Только распахнув глаза, Эдан сообразил, что боль была вполне реальна: полусогнутая поджатая нога затекла, и при попытке её распрямить мышцу как стрелой пробило. Он охнул и потёр ногу, про себя решив, что всё же с нынешнего дня постарается ночевать в тавернах или напрашиваться на ночлег к добрым людям, но тут крик повторился, а за ним последовали торопливые шаги, шум травы и успокаивающий, твёрдый голос Виго:
— Ты знаешь, что здесь ничего нет. Ничего, кроме нас и леса.
Ответом ему был вопль и всплеск воды. Эдан вскочил и едва не рухнул: нога к таким подвигам, в отличие от него, оказалась не готова. Соображал он спросонья медленно, и потому не сразу понял, почему Виго метнулся в озерцо. Дошло лишь тогда, когда он выволок из воды Ферда. Сперва он облегчённо выдохнул — мальчик явно был жив, потому как размахивал всеми конечностями и дрыгался, норовя выскользнуть из рук отца. Затем расслышал, что именно кричит ребёнок, и остатки сна мигом выветрились из головы и памяти:
— Вот же! Вот же, как ты не видишь?! Прогони их! Прогони, пап!
Тоненький визг пронзал уши, а мальчик бился всё сильнее, захлёбываясь в крике. Маленькое тело изгибалось под немыслимыми углами, норовя выскользнуть из руку Виго и примчавшейся на подмогу Эмис. Эдан, перепрыгнув через тлеющий костёр, подбежал к ним и ухватил мальчика за ноги, чтобы тот, по крайней мере, не лягнул отца или мать в лицо. Ферд посмотрел на него: были ли тому виной отблески костра в полумраке, но глаза ребёнка показались за тот миг, что он не зажмурился, совершенно белыми и прошили насквозь, до царапающего холода в груди. Мокрые волосы прилипли к бледному лбу.
— Ты! Ты сильный! Прогони! Пусть они уйдут, пусть они уйдут!

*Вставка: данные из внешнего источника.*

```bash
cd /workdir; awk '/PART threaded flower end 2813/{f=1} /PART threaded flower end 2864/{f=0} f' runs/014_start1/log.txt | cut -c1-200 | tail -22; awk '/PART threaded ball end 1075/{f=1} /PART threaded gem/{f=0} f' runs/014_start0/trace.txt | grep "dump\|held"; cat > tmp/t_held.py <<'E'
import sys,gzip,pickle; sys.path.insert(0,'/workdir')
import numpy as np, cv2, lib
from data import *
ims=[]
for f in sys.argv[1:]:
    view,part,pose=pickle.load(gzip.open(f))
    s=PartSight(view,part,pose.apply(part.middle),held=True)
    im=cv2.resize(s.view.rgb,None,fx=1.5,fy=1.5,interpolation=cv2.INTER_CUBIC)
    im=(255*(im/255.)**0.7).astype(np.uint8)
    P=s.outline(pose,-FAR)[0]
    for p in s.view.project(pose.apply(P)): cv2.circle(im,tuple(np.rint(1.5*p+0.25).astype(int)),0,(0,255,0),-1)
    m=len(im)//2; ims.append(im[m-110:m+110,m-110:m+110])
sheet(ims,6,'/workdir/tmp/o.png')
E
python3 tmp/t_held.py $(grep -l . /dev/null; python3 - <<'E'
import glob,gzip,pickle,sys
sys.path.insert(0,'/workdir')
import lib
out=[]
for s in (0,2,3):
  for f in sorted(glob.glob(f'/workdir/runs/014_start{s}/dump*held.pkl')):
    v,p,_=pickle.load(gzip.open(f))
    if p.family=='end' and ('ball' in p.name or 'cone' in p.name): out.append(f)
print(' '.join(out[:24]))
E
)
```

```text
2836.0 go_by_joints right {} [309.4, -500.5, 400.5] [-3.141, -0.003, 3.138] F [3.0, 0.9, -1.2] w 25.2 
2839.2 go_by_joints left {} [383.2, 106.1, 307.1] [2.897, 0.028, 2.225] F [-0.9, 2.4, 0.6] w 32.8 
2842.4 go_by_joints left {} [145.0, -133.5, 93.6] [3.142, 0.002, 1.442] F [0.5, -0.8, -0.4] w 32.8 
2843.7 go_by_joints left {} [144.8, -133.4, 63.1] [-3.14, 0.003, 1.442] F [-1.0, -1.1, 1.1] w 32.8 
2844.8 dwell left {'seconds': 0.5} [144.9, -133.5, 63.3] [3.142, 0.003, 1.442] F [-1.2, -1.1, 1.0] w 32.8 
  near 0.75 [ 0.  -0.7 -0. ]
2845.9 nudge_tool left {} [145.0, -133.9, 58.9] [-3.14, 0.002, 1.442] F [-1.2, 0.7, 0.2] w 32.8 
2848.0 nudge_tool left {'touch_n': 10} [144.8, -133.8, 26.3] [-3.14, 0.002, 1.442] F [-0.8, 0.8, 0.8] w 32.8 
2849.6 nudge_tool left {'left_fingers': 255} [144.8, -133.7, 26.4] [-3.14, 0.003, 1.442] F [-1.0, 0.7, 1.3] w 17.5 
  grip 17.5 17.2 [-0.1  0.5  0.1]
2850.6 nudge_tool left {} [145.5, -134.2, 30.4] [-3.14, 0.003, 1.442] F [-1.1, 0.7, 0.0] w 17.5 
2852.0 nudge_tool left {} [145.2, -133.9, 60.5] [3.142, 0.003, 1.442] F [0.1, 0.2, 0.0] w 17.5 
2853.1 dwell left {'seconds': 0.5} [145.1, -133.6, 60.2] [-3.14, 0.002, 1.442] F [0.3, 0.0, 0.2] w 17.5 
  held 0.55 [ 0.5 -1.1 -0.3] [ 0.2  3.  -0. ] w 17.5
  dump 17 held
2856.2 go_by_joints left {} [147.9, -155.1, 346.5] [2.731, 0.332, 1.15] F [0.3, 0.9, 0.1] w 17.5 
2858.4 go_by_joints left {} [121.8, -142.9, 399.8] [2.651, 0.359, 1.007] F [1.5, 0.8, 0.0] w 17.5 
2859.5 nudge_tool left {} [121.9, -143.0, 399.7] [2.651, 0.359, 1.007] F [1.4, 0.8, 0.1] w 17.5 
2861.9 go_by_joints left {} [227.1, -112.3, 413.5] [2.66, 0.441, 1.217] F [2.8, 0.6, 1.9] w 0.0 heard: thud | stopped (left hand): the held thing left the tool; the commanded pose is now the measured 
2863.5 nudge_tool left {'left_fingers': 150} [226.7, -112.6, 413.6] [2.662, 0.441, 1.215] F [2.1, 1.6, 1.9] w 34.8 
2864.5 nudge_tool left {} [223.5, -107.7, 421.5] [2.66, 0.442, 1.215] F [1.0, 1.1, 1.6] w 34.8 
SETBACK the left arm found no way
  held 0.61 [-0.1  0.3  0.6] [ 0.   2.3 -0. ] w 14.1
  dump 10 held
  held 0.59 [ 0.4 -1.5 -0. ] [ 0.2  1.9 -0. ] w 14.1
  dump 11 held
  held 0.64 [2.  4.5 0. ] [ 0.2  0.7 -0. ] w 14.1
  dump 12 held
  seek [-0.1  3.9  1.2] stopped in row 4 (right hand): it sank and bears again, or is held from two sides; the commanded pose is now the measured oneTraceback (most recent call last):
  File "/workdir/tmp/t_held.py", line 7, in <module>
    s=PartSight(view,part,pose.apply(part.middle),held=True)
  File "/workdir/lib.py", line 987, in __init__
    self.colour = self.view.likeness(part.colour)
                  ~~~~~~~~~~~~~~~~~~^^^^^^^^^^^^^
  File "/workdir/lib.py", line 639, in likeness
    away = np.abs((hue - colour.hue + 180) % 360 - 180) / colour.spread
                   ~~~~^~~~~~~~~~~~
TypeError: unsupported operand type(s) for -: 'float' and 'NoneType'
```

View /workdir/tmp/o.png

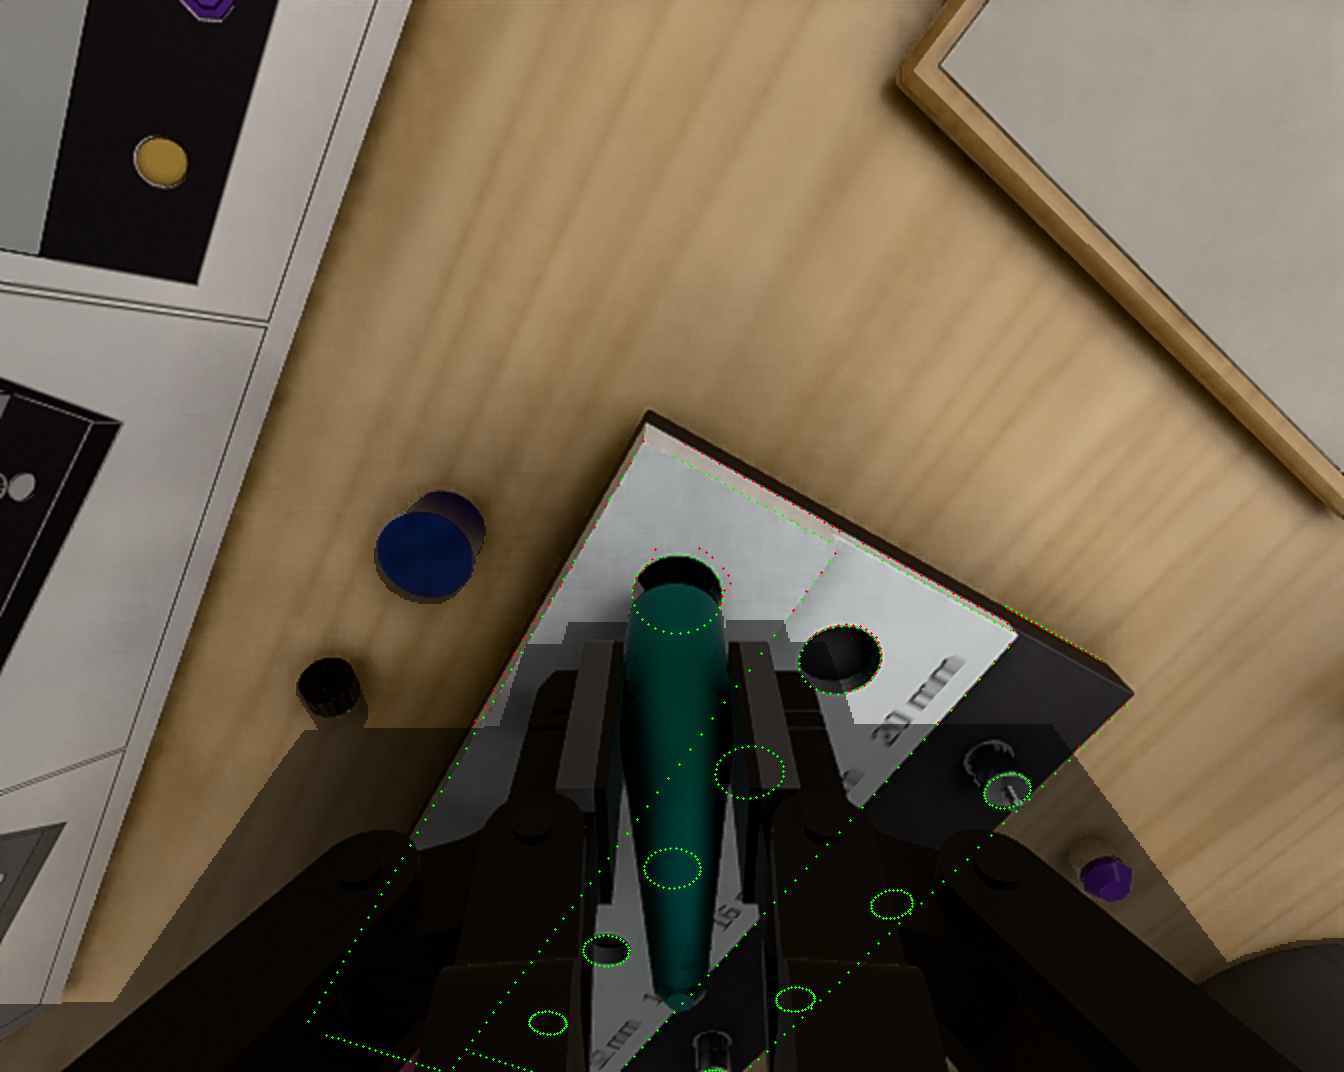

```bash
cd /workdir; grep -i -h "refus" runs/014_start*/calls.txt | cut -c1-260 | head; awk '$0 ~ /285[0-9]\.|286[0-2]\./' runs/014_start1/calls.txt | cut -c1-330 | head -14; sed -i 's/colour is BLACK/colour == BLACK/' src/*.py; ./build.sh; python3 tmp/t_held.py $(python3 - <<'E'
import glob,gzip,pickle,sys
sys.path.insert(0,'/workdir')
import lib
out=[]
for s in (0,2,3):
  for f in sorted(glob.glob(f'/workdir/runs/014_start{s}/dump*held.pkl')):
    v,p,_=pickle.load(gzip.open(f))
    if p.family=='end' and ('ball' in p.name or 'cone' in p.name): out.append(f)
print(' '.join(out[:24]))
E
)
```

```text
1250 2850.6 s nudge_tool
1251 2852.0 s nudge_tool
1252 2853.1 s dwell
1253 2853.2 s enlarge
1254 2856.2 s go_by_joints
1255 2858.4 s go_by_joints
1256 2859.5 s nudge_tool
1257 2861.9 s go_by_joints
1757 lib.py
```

Он продолжал бесноваться и визжать: крики разлетались в стороны и затихали в глубине леса. Небо посветлело, но внизу, под ветвями, скомканными тряпками застряла непроглядная чернота. Малыш то умолял, икая в рыданиях, прогнать «их», то просто кричал, глядя то в стороны, то — это было страшнее всего — прямиком за спины. Эдан держал крепко и уверенно, позволяя говорить Виго:
— Ничего, кроме нас и леса, Ферд. Здесь только мы, больше ничего.
— Они говорят со мной, — мальчик шумно всхлипнул, и глаза — самые обычные, вовсе не белые — наполнились слезами. — Постоянно говорят! Вот же они, здесь!
Он попытался взмахнуть рукой, чтобы указать на что-то в темноте, и вдруг снова забился и закричал. Эдан невольно посмотрел в указанном направлении. Лишь ветви и листва колыхались на ветру. И всё же мальчик видел кого-то, кто пугал его, и ничуть не успокаивался от увещеваний отца. Тут в голову пришла идея: Эдан, оставив мальчика родителям, выхватил горящий сук из костра и метнулся навстречу темноте. Слабый огонёк едва освещал — не ярче того света, что источала кожа Эдана, но всё же достаточно, чтобы не разглядеть ничего, кроме отброшенных деревьями покачивающихся теней. Холод в груди не оставлял, заставляя прислушиваться, присматриваться, словно то, что терзало мальчика, было настоящим — демон ли, призрак или нечто иной природы. Эдан вдохнул, собираясь с силами, и заорал, перекрывая крик ребёнка:
— Убирайся! Пошёл вон! Вон!
Быстрее, чем завершился крик, звуки оборвались, все до единого. Повисла звенящая, почти осязаемая тишина. Эдану показалось, что он оглох, настолько неожиданно пропали лесные шорохи и вопли Ферда. Тишину разорвал лишь облегчённый вздох Виго и шелест, с которым Эмис села на траву и закрыла лицо руками.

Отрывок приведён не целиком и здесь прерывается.